Friday, September 17, 2010

Love at first sight

Jacob’s introduction to Rachel in Genesis 29 is preceded by a strange encounter with a group of shepherds. We get a detailed description of a well with a large stone covering it and then a dialogue between Jacob and the shepherds that goes on for six verses before Rachel shows up in much the same way that his mother Rebeka showed up next to a well for Abraham’s nameless servant in Genesis 24.
It is almost a doublet, which is how they refer to repeated stories in the Bible, except that instead of the girl fetching the water for the boy, this time it is the other way around.
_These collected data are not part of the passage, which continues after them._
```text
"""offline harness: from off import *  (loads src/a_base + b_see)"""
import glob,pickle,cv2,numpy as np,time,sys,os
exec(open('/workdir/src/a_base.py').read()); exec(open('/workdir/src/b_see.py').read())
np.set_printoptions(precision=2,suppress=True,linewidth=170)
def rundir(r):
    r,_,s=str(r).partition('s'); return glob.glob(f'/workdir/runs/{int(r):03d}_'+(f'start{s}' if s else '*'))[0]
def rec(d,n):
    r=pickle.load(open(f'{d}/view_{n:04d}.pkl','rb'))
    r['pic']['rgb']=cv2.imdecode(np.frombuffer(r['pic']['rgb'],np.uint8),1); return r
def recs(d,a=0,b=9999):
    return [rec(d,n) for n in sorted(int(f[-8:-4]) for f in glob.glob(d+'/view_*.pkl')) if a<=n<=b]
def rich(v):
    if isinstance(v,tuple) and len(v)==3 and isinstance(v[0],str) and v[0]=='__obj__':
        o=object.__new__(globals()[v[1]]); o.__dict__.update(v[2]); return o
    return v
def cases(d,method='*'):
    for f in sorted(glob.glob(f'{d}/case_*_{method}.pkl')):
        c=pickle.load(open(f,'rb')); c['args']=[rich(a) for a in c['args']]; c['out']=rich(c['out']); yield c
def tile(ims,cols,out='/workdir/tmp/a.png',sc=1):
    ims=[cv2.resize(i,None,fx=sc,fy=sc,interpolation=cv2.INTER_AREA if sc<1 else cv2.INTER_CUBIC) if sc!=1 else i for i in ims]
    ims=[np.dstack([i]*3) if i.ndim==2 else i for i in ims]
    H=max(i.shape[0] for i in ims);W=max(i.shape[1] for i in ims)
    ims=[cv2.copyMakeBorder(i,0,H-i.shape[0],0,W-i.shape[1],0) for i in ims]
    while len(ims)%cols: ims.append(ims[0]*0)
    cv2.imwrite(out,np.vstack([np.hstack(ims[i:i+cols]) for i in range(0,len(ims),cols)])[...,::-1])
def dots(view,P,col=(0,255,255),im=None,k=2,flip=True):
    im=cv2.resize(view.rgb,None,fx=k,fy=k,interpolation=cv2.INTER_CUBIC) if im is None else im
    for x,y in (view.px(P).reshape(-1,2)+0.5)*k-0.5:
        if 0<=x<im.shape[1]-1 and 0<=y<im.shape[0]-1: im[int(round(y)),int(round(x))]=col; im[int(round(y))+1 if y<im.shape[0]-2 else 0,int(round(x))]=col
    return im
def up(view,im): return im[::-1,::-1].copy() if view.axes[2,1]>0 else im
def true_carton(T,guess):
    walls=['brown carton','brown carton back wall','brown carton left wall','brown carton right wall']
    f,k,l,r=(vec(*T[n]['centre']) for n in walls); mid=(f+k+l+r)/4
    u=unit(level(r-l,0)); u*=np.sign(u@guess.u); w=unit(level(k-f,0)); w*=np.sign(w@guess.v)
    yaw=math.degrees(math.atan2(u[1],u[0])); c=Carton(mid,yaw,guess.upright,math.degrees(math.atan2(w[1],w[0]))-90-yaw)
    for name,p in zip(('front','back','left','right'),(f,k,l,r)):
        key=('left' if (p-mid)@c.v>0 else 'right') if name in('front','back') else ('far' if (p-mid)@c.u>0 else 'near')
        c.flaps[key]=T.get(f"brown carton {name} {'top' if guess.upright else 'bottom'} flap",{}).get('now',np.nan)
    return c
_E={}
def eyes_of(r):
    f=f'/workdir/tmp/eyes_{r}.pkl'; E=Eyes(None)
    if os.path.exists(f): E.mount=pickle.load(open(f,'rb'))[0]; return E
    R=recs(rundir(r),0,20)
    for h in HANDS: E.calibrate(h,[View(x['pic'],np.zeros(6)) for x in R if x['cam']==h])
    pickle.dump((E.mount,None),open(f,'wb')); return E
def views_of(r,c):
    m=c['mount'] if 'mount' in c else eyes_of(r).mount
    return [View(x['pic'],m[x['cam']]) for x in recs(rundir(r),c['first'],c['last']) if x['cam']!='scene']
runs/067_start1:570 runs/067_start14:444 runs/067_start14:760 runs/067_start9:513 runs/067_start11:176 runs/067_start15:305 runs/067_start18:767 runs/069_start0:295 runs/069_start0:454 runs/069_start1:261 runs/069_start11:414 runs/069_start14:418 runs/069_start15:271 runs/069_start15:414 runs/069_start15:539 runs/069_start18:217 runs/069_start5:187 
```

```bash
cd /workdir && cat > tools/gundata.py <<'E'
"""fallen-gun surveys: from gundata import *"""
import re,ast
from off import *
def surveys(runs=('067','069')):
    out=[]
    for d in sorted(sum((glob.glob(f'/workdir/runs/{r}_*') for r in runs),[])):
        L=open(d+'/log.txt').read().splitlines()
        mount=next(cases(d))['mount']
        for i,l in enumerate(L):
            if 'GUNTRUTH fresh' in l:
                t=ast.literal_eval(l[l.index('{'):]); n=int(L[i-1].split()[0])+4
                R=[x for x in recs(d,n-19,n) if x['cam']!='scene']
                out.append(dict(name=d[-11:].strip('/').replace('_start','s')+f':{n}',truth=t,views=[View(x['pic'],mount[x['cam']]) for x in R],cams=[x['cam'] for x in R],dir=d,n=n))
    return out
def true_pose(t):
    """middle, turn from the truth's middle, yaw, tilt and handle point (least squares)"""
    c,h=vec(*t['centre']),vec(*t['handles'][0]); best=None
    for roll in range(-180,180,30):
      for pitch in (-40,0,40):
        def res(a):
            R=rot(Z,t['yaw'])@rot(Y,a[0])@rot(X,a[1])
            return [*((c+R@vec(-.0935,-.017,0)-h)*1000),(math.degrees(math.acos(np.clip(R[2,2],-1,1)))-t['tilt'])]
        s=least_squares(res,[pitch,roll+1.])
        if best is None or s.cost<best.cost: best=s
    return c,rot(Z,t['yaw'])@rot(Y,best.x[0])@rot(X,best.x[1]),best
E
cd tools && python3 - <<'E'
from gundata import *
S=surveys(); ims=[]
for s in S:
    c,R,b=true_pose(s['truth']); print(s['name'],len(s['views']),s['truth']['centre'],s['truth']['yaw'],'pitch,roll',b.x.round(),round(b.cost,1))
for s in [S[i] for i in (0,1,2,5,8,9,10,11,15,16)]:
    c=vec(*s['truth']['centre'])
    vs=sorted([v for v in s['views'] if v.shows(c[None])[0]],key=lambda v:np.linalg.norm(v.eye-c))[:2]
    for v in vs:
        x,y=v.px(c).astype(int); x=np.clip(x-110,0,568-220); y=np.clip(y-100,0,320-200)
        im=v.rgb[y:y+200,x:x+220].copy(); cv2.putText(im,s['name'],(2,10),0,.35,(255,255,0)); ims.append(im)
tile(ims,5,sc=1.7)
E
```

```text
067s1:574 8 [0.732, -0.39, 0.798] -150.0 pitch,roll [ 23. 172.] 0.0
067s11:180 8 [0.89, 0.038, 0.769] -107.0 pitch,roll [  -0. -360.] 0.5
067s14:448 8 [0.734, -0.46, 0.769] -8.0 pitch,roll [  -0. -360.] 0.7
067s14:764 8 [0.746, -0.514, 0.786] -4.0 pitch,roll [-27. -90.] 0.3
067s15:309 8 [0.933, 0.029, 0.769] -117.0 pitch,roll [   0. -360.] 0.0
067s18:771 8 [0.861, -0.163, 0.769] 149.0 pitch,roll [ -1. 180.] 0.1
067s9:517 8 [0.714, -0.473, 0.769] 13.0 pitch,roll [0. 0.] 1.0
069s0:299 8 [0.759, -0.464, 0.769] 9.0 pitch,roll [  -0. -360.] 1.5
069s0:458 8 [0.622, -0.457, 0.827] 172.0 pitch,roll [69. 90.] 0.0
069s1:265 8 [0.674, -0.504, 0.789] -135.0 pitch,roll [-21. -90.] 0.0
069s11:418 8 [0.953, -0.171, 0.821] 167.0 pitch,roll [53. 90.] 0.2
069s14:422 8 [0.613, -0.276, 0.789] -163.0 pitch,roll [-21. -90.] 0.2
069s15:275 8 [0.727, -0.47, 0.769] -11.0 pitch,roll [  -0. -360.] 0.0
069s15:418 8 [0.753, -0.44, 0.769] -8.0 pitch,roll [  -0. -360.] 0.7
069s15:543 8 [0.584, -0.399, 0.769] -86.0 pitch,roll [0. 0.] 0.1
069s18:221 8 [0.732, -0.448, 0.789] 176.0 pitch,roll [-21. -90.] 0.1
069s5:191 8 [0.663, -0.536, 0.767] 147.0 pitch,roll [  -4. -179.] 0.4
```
After seeming to argue with the shepherds and instructing them on how to raise their sheep, Jacob suddenly jumps up and in what would seem to be a bid to impress the pretty Rachel, moves the large stone on the well and water’s his uncle’s sheep.
He then kisses her and weeps aloud. How odd must that have been for Rachel to have a stranger kiss her and start crying? But maybe that sort of thing happened all the time back then. There certainly is a lot of rending of garments and crying throughout the Old Testament.

Jacob’s uncle Laban is more than happy to see him and after about a month offers to pay wages for the work that Jacob is apparently doing for him. Jacob clearly wants his daughter’s hand in marriage, but rather than just saying so he promises to work seven years for his uncle first. Seven years!?! That’s a long courtship! Why not seven months or something more reasonable?
Then, after the seven years, which is said to have passed like it was just a few days because of his love for Rachel, Jacob the trickster gets a dose of his own medicine. His uncle tricks him into marrying his oldest daughter Leah, instead of Rachel. Damn those veils!!
So now, Jacob has to work seven more years for his uncle to get Rachel, but at least this time he doesn’t have to wait seven more years before he can jump in the sack with her. But now God intervenes and determines that because Jacob loves Rachel more than Leah he will allow the unloved one to have children while the other remains barren.
Leah then gives birth to four sons who will play big roles later on - Rueben, Simeon, Levi and Judah.